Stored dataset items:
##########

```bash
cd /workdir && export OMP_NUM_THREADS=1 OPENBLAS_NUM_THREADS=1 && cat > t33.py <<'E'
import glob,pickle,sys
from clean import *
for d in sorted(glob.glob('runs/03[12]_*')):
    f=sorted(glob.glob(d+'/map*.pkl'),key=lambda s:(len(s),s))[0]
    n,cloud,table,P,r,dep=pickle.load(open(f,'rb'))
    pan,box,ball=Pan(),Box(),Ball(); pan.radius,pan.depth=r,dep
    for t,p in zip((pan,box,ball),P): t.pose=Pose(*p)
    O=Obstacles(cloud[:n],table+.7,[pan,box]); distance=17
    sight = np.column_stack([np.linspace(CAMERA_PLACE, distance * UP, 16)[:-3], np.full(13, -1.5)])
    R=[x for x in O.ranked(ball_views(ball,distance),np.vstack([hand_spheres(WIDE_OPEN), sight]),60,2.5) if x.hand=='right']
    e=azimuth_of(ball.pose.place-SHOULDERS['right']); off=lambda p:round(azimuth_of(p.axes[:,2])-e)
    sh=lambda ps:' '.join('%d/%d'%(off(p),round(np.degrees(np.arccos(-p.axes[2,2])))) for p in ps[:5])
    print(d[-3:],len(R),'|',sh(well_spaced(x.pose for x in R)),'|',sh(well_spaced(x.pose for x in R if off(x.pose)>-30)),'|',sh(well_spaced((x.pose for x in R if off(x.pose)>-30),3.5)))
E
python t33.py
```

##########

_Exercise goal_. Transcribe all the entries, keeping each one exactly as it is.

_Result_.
```bash
cd /workdir && export OMP_NUM_THREADS=1 OPENBLAS_NUM_THREADS=1 && cat > t33.py <<'E'
import glob,pickle,sys
from clean import *
for d in sorted(glob.glob('runs/03[12]_*')):
    f=sorted(glob.glob(d+'/map*.pkl'),key=lambda s:(len(s),s))[0]
    n,cloud,table,P,r,dep=pickle.load(open(f,'rb'))
    pan,box,ball=Pan(),Box(),Ball(); pan.radius,pan.depth=r,dep
    for t,p in zip((pan,box,ball),P): t.pose=Pose(*p)
    O=Obstacles(cloud[:n],table+.7,[pan,box]); distance=17
    sight = np.column_stack([np.linspace(CAMERA_PLACE, distance * UP, 16)[:-3], np.full(13, -1.5)])
    R=[x for x in O.ranked(ball_views(ball,distance),np.vstack([hand_spheres(WIDE_OPEN), sight]),60,2.5) if x.hand=='right']
    e=azimuth_of(ball.pose.place-SHOULDERS['right']); off=lambda p:round(azimuth_of(p.axes[:,2])-e)
    sh=lambda ps:' '.join('%d/%d'%(off(p),round(np.degrees(np.arccos(-p.axes[2,2])))) for p in ps[:5])
    print(d[-3:],len(R),'|',sh(well_spaced(x.pose for x in R)),'|',sh(well_spaced(x.pose for x in R if off(x.pose)>-30)),'|',sh(well_spaced((x.pose for x in R if off(x.pose)>-30),3.5)))
E
python t33.py
```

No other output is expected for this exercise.